Обернувшись, он увидел на стене портрет чрезвычайно серьезного человека с усиками. Глядит в пространство; желтый китель, железный крест на нагрудном кармане, одна рука покоится на спинке кресла, другая упирается в бедро. За спиной человека картина: деревья, и тучи сгущаются, как будто перед сильной грозой.

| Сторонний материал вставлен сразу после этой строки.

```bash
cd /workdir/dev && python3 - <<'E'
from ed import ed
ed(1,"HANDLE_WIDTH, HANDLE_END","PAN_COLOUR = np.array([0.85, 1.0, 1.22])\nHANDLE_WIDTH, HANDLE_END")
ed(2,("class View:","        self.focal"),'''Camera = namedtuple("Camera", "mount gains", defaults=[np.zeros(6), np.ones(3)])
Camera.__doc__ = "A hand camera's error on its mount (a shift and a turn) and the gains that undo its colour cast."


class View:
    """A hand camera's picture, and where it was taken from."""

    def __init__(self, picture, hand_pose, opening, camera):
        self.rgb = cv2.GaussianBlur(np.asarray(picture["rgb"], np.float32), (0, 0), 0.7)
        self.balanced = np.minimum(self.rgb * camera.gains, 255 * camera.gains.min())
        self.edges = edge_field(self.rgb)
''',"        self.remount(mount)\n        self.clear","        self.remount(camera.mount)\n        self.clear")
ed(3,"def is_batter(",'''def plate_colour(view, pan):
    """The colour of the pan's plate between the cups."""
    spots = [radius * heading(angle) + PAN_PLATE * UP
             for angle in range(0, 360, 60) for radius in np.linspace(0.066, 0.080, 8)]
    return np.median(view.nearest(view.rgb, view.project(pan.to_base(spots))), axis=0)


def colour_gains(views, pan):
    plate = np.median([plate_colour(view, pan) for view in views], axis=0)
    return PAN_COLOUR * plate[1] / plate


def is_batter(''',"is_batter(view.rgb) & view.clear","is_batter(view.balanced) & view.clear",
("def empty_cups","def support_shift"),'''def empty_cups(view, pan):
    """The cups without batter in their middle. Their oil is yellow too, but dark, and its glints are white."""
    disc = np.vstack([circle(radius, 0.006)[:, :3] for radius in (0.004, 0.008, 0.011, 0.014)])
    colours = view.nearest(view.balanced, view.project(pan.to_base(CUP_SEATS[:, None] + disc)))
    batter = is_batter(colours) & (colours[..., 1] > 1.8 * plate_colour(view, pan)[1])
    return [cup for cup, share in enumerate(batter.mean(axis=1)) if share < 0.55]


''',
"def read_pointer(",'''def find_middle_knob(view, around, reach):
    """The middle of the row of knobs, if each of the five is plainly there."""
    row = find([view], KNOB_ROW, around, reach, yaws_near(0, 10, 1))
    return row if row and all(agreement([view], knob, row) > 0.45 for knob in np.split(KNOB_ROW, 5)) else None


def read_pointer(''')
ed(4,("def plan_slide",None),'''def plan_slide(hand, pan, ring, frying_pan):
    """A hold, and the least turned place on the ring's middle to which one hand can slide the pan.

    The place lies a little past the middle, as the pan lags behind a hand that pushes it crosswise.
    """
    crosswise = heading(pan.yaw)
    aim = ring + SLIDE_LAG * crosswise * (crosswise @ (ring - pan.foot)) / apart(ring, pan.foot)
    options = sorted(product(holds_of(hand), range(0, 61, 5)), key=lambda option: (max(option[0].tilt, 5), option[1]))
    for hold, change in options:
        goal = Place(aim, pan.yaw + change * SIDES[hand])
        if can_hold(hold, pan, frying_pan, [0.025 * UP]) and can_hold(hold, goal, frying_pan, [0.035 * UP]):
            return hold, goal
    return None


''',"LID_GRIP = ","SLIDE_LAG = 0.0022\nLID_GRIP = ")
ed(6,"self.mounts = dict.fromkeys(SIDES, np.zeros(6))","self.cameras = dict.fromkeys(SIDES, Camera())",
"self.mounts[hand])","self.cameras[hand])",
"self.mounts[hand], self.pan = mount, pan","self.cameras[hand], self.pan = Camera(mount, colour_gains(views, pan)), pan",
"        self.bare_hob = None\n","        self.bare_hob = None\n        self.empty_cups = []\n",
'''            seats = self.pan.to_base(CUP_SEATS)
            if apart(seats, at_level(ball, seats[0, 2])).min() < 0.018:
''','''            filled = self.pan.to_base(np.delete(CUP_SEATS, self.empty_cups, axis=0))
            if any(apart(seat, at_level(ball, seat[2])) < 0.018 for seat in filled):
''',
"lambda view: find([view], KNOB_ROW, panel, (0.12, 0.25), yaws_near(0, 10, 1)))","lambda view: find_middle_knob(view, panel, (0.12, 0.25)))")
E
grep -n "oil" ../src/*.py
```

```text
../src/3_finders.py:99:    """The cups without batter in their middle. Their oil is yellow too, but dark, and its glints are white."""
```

Пьеро засмотрелся на мужчину – в его лице было что-то гипнотическое – и опомнился, лишь заслышав в коридоре шаги. Он быстро прыгнул назад в постель и натянул простыню до подбородка. Ручка двери повернулась, и в комнату сунулась полная девица лет восемнадцати с рыжими волосами и красным лицом.
– Проснулся, значит, – сказала она обвинительным тоном.
Пьеро молча кивнул.
– Идем со мной, – велела девица.
– Куда?
– Куда надо. Пошли. И быстрее. И не задавай дурацких вопросов, без тебя дел невпроворот.
Пьеро встал и направился к этой командирше, глядя не на нее, а себе под ноги.
– Где моя одежда? – спросил он.
– В печке, – ответила она. – Сейчас это уже не одежда, а пепел.
Пьеро ахнул от ужаса. Вещи, в которых он ехал в поезде, мама купила ему на семь лет; они тогда в последний раз вместе ходили в магазин.
– А чемодан?
Она без капли сожаления пожала плечами:
– Там же. Нам в доме паршивая вонючая дрянь не нужна.
– Но там… – начал было Пьеро.
– Все, хватит языком молоть. – Она обернулась и покачала пальцем у него перед носом. – Вещи твои были грязные и, поди, кишмя кишели всякой мерзостью. Им в печке самое место. А тебе крупно повезло попасть в Бергхоф и…
– Куда? – переспросил Пьеро.
– В Бергхоф, – повторила девица. – Так называется этот дом. И мы тут капризов не терпим. Так что давай – скоренько за мной. И чтоб я больше ни слова от тебя не слышала.
Он зашагал по коридору, глядя направо и налево, изучая незнакомую обстановку. Дом, почти целиком деревянный, был красив и уютен, но фотографии на стенах – где офицеры стояли навытяжку и впивались глазами в объектив так, словно хотели, чтобы он треснул, – казались здесь не слишком уместными. Однако они буквально заворожили Пьеро. От этих военных, сильных, красивых, грозных, словно било электричеством. Станет ли Пьеро таким же грозным, когда вырастет? Хорошо бы. Тогда никто не осмелится сшибать его с ног на вокзалах и красть у него бутерброды в поездах.
– Это она фотографирует. – Девица, увидев, что Пьеро замер у фото, остановилась.
– Кто?
– Хозяйка. Ну ладно, хватит плестись – вода остывает.
Пьеро не понял, что имеется в виду, но вслед за девицей спустился по лестнице, и они повернули налево.